Wind: Very windy days are just not good for this type of work. Your brightwork will be covered with dust, grit and trash. Too much wind can cause skin-drying (and solvent pop) or too-rapid drying and excessive brush marks. Common sense would tell you that very windy days are best spent on tasks other than painting or brightwork.

Sun and Shade:  Bristol Finish may be applied in full sun or shade. Naturally, shady conditions are much easier to deal with. Full sun can cause a temperature differential between the coating material in the pot and the surface it is applied on. When working in full sun, you may experience bubbling, caused by the expansion of trapped air. There are several ways to either prevent or compensate for the effects of air expansion.

The most important consideration is to not over-brush the coating. Over-brushing will aerate the coating, and will almost guarantee the formation of bubbles. Good brushing technique is called for. If minor bubbling is noticed right away, you can brush back over the fresh area with another coat, breaking and "melting out" the bubbles. This technique will not work if the coating has set too far past the non-sticky stage.

You can also add more Reducer to the working mixture. This will give more "open time" and allow trapped air to escape.

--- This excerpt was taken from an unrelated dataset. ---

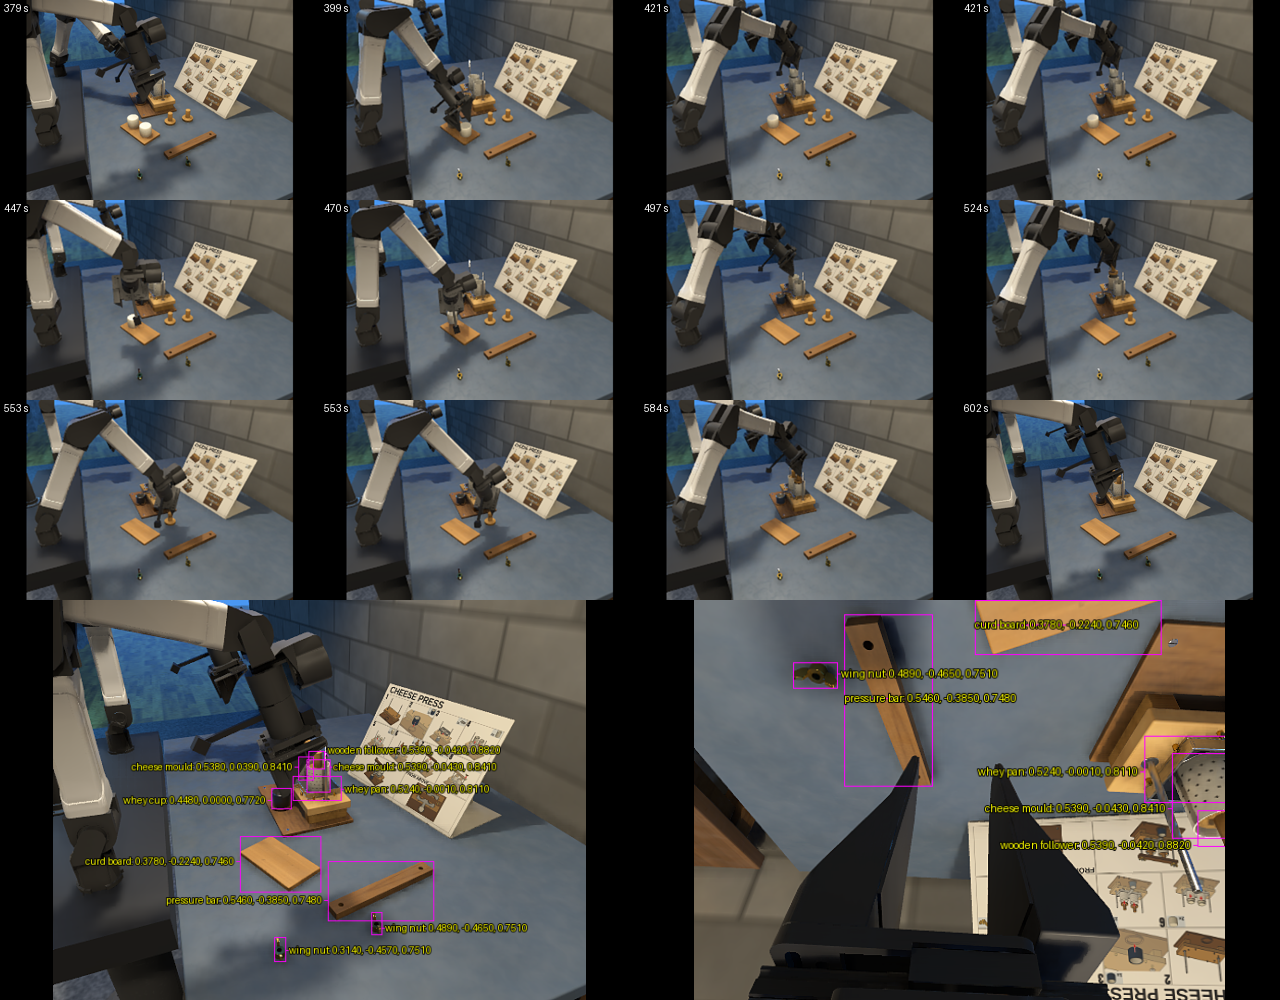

Previously Varnished Surfaces

Properly applied over existing varnish in good condition, you will see the same longevity for Bristol Finish as if applied to bare wood.  New coatings should be allowed to cure fully to prevent the solvents in Bristol Finish from blistering or wrinkling the underlying finish.  To check compatibility, apply a small test area of Bristol Finish before coating large areas.

Wash if necessary to remove dirt and salt.  Rinse thoroughly and dry.  Sand by hand with 220 or 240 grit paper to remove all gloss, oxidation and surface defects.  Do not sand sharp corners or edges, but scuff with a 3M #7447 red  ScotchBrite pad.  Remove the sanding dust and lightly wipe with a tack rag.

New or Bare Wood
For teak, use any good two-part teak cleaner to remove excess oil, stains or discoloration from weathering. For other wood types, use a mild one-part wood cleaner if required. Follow the manufacturer's instructions carefully and fully rinse to remove all residue. 

Allow the wood to dry completely for a minimum of 24 hours.

Sand as required, starting with an appropriate grit and progressing in steps. A progression of 80 grit, 150 grit, and finally 220 grit is suggested. Do not stop sanding with the 80 grit until the wood is completely smooth. The finer grits are only used to minimize the size of sanding scratches. Any ridges or high spots that are not sanded down will cause thin areas in the coating, which could suffer premature failure. Remove all sanding dust and wipe down with acetone or lacquer thinner.  Lightly wipe with a tack rag to remove any remaining dust.